GHSM Faculty Contribute Special Articles to Mark the NEJM 200th Anniversary

The New England Journal of Medicine is celebrating its 200th anniversary with the publication of special articles this year. Global Health and Social Medicine faculty members have contributed six of the 20 special articles published to date. Authors include: Allan Brandt, Paul Farmer, Jeremy Greene, David Jones, Salmaan Keshavjee, Scott Podolsky, and Bob Truog. Following are links to the special anniversary page article and to the individual articles: 
New England Journal of Medicine Special Anniversary Articles 

A Reader’s Guide to 200 Years of the New England Journal of Medicine
by Allan M. Brandt
Publication Date: January 5th 2012

Allan Brandt provides a retrospective of the NEJM at 200.

“With this issue, the New England Journal of Medicine marks its 200th anniversary. In January 1812, as the first issue came off the handset letterpress, few of its founders could have predicted such continuity and success. John Collins Warren, the renowned Boston surgeon, his colleague James Jackson, a founder of Massachusetts General Hospital, and the small group of distinguished colleagues who joined them in starting theNew England Journal of Medicine and Surgery, and the Collateral Branches of Scienceexpressed modest and largely local aspirations for the enterprise. . . .”

Patients and Doctors: The Evolution of a Relationship
by Robert D. Troug
Publication Date: February 16th 2012

Dr. Robert Truog discusses the changing dynamics of different aspects of the doctor-patient relationship over 200 years:

“The relationship between patients and doctors is at the core of medical ethics, serving as an anchor for many of the most important debates in the field. Over the past several decades, this relationship has evolved along three interrelated axes — as it is defined in clinical care, research, and society.”

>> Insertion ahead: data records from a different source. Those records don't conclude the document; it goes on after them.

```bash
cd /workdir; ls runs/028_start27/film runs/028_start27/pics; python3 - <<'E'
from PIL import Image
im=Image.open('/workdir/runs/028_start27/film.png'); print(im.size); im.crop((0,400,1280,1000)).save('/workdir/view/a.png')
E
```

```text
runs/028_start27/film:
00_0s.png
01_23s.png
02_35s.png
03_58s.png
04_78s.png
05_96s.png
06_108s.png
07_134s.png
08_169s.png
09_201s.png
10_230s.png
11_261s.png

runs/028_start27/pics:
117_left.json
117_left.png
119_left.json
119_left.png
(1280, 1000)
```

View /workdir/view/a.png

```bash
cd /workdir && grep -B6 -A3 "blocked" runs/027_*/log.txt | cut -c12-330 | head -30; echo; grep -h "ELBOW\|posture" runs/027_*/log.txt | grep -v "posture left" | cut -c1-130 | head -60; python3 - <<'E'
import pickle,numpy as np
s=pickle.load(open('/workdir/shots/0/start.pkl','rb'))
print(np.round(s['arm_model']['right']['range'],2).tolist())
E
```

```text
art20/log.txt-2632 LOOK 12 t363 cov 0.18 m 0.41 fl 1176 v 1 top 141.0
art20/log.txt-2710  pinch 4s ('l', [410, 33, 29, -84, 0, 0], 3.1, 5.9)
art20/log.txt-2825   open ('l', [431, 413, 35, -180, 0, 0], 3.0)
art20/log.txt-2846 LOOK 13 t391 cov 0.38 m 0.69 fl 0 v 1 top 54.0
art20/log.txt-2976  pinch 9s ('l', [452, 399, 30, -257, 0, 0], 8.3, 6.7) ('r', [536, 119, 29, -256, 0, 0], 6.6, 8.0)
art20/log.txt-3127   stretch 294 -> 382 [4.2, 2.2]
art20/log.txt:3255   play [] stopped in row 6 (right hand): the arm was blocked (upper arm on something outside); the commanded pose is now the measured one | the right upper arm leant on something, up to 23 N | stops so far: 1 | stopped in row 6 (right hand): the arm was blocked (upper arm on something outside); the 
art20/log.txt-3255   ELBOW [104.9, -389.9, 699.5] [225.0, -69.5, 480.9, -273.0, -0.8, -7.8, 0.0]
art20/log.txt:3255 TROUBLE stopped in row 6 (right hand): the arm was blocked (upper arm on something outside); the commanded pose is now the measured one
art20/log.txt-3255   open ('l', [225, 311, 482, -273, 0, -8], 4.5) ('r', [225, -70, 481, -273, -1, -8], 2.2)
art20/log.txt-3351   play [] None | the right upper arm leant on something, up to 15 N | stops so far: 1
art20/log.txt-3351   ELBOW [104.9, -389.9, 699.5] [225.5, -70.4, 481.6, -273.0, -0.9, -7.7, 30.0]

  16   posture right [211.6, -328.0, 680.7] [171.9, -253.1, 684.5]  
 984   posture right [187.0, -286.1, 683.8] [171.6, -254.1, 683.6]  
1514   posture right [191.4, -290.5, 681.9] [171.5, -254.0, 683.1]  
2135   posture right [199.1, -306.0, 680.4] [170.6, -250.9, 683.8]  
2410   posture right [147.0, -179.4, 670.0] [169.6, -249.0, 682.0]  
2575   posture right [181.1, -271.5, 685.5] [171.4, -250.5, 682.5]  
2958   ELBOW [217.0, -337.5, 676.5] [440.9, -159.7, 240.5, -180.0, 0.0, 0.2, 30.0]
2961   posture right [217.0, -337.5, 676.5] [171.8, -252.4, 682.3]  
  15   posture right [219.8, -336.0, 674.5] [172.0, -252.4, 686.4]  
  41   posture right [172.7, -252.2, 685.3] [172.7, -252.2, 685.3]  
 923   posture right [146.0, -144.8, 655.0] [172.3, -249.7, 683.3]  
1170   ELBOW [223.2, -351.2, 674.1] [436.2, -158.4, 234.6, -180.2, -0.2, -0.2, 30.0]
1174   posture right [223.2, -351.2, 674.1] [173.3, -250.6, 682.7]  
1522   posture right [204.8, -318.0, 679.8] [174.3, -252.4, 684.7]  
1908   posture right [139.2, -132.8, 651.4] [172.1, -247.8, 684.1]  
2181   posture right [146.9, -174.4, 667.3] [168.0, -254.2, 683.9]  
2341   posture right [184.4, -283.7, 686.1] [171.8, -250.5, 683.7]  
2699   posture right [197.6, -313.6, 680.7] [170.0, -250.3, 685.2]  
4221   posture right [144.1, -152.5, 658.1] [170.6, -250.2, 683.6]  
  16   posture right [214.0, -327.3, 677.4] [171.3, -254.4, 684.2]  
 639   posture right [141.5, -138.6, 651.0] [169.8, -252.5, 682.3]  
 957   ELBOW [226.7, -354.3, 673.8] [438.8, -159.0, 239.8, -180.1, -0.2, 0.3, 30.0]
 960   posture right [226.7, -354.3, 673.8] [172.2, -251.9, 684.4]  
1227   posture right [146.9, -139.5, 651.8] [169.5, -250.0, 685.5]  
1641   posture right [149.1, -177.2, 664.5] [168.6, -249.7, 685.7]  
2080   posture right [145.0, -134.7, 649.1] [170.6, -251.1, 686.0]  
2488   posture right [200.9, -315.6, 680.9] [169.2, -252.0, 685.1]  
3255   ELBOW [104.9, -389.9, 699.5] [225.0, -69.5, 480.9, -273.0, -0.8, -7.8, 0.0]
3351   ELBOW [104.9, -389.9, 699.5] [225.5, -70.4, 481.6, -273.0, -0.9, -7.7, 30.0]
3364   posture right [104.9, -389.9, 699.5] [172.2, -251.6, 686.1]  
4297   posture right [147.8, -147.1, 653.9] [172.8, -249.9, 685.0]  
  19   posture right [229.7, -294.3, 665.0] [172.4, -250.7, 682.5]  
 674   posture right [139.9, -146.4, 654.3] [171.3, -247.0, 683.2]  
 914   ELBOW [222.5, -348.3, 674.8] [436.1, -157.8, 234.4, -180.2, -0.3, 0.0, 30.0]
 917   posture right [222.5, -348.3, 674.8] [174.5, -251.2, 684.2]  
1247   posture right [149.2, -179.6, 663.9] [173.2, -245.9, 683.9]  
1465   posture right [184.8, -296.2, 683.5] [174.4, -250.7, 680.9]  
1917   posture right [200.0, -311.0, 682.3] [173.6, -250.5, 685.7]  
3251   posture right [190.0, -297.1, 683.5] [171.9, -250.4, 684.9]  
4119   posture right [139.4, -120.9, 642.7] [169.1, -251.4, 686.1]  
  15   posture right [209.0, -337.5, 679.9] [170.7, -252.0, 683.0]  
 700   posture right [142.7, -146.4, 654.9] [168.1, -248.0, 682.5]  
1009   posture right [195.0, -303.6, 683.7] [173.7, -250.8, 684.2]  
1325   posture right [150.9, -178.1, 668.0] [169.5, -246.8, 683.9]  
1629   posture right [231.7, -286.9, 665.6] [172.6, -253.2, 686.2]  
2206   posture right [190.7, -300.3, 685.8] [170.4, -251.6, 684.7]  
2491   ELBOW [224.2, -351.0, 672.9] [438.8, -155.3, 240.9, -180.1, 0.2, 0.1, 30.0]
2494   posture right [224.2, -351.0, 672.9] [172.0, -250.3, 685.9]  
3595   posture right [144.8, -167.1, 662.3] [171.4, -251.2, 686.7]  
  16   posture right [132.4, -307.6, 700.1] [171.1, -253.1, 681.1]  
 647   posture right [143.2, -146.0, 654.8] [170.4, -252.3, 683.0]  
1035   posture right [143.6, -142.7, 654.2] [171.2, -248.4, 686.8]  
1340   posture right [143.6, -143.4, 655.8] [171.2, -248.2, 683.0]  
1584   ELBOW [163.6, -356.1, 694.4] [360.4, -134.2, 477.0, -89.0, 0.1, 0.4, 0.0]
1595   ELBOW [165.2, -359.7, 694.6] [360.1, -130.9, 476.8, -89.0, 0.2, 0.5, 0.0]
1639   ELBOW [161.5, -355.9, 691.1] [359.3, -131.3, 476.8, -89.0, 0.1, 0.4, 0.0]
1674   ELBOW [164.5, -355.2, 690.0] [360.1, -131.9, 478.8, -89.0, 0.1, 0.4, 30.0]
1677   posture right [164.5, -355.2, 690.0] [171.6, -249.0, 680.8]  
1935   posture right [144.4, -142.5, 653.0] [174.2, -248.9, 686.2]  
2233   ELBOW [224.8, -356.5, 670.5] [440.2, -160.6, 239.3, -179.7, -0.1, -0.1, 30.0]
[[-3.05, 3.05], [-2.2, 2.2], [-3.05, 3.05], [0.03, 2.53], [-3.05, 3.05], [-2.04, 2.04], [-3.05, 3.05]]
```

Therapeutic Evolution and the Challenge of Rational Medicine
by Jeremy A. Greene, David S. Jones, and Scott H. Podolsky
Publication Date: September 20th 2012

As physicians have sought more rational bases for medical practice over the past 200 years, they have swung between enthusiasm and skepticism. A historical approach to therapeutics can redirect our attention toward the practical context in which medicine has evolved.

The Evolving Roles of the Medical Journal
by Scott H. Podolsky, Jeremy A. Greene, and David S. Jones
Publication Date: April 19th 2012

Journals do not simply disseminate new knowledge about medical theory and practice. They also define the scope of medical concerns and articulate norms for physicians’ professional and social roles. The history of NEJM provides a window on the changing functions of journals and the medical profession.

The Burden of Disease and the Changing Task of Medicine
by David S. Jones, Scott H. Podolsky, and Jeremy A. Greene 
Publication Date: June 21st 2012

How have our views on health and medicine changed in the past 200 years? Despite different diseases, better drugs and therapies, the healthcare system has not been adapted. Drs. Jones, Podolsky and Greene discuss how far medicine has come, as well as the shortcomings of modern care.

Tuberculosis, Drug Resistance and the History of Modern Medicine
by Salmann Keshavjee and Paul E. Farmer
Publication Date: September 6th 2012

On the evening of March 24, 1882, when Robert Koch completed his presentation on the infectious cause of tuberculosis, silence enveloped the crowded room at the Berlin Physiological Society. Koch summarized the importance of his findings in a manuscript published shortly after his announcement: “In the future the fight against this terrible plague of mankind will deal no longer with an undetermined something, but with a tangible parasite, whose living conditions are for the most part known and can be investigated further.”

Drs. Keshavjee and Farmer discuss the emergence of therapy for TB and the subsequent emergence and dissemination of drug-resistant strains.